S’il a dû quit­ter toutes ses fonc­tions en rai­son de son élec­tion, « de tels man­dats ne se déposent pas comme des valis­es avant d’arriver au Con­seil fédéral », pointaient les sig­nataires de la tri­bune, par­mi lesquels le prix Nobel de chimie Jacques Dubo­chet, l’humoriste Thomas Wiesel et le philosophe Dominique Bourg, qui con­sid­ère Albert Rösti comme un « cli­matoscep­tique notoire ». Dans leur péti­tion, les sig­nataires red­outaient que le nou­veau Con­seiller fédéral mette en œuvre une poli­tique « en con­tra­dic­tion com­plète avec les engage­ments cli­ma­tiques de la Suisse, notam­ment l’accord de Paris » sur le cli­mat.

À la tête d’un min­istère d’envergure, le quin­quagé­naire est élu pour qua­tre ans. Il est cen­sé « rompre les liens antérieurs pour épouser la cause de la col­lec­tiv­ité et de l’intérêt pub­lic, con­firme auprès de Vert le chercheur en sci­ences poli­tiques Pas­cal Scia­ri­ni. Bien sûr, on ne peut pas exclure que l’idéologie et les intérêts à défendre vont rester. Mais il est élu par une base bien plus large que son pro­pre par­ti et doit chang­er de cas­quette », analyse le poli­to­logue. Le gou­verne­ment suisse étant col­lé­gial, « une fois qu’une déci­sion est prise, il va devoir défendre la posi­tion du col­lège à l’extérieur ».

Par exem­ple : Albert Rösti devra pro­mou­voir un pro­jet de loi « pour les glac­i­ers », qui prévoit d’atteindre la neu­tral­ité car­bone — soit l’équilibre entre nos émis­sions de CO2 et que la planète peut absorber — d’ici à 2050. Il aura face à lui son pro­pre par­ti, l’UDC, qui a obtenu un référen­dum con­tre ce texte qual­i­fié de « poi­son » qui favoris­erait la « dic­tature écol­o­giste » (ATS).

« Surréaliste »

« En France, c’est peut-être un peu sur­réal­iste.
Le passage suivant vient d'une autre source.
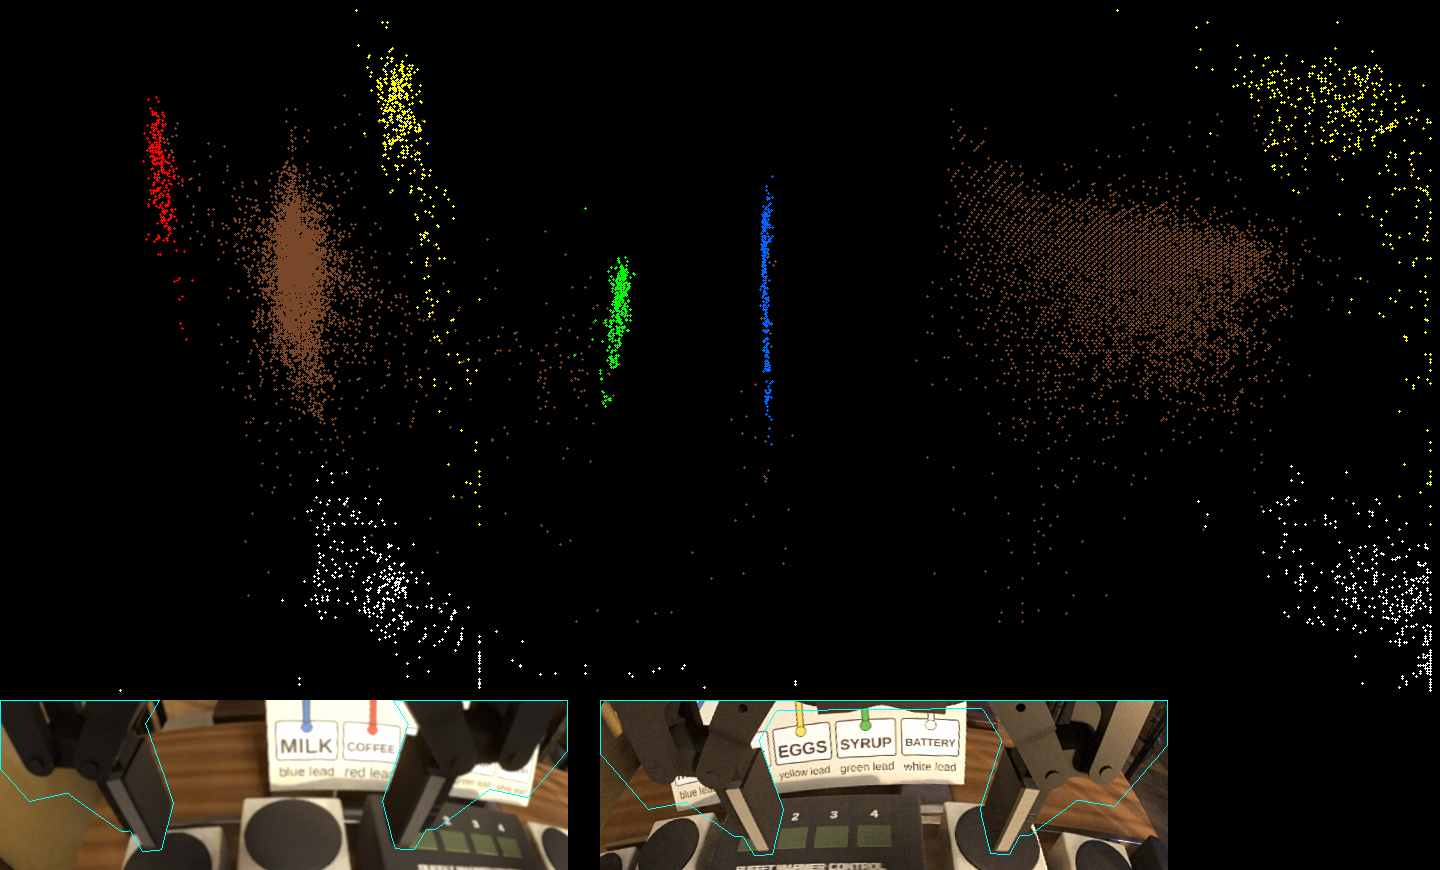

Mais en Suisse, le fait de con­fi­er les rênes d’un départe­ment à un par­ti a pri­ori très réti­cent peut se faire, juste­ment pour ren­dre le par­ti core­spon­s­able et le met­tre face à la réal­ité du pou­voir », pour­suit le pro­fesseur de l’Université de Genève. Le nou­veau con­seiller fédéral a oppor­tuné­ment déclaré juste avant son élec­tion qu’il partageait « absol­u­ment le but de sor­tir des éner­gies fos­siles ». Pas­cal Scia­ri­ni pré­cise : « Il est clair qu’avec lui à la tête du Detec, on va avoir une poli­tique cli­ma­tique prob­a­ble­ment pas aus­si offen­sive et pro­gres­siste qu’avec un social­iste ou un écol­o­giste. Mais il ne peut pas faire n’importe quoi, il dépend de la majorité par­lemen­taire et va se souci­er que ses pro­jets aient l’aval du gou­verne­ment et ne soient pas con­testés par référen­dum ».

Heidi.news souligne néan­moins que le nou­veau Con­seiller fédéral « devient maître du temps, de l’agenda et du tem­po de l’administration » et que des démis­sions ne sont pas à exclure dans l’administration.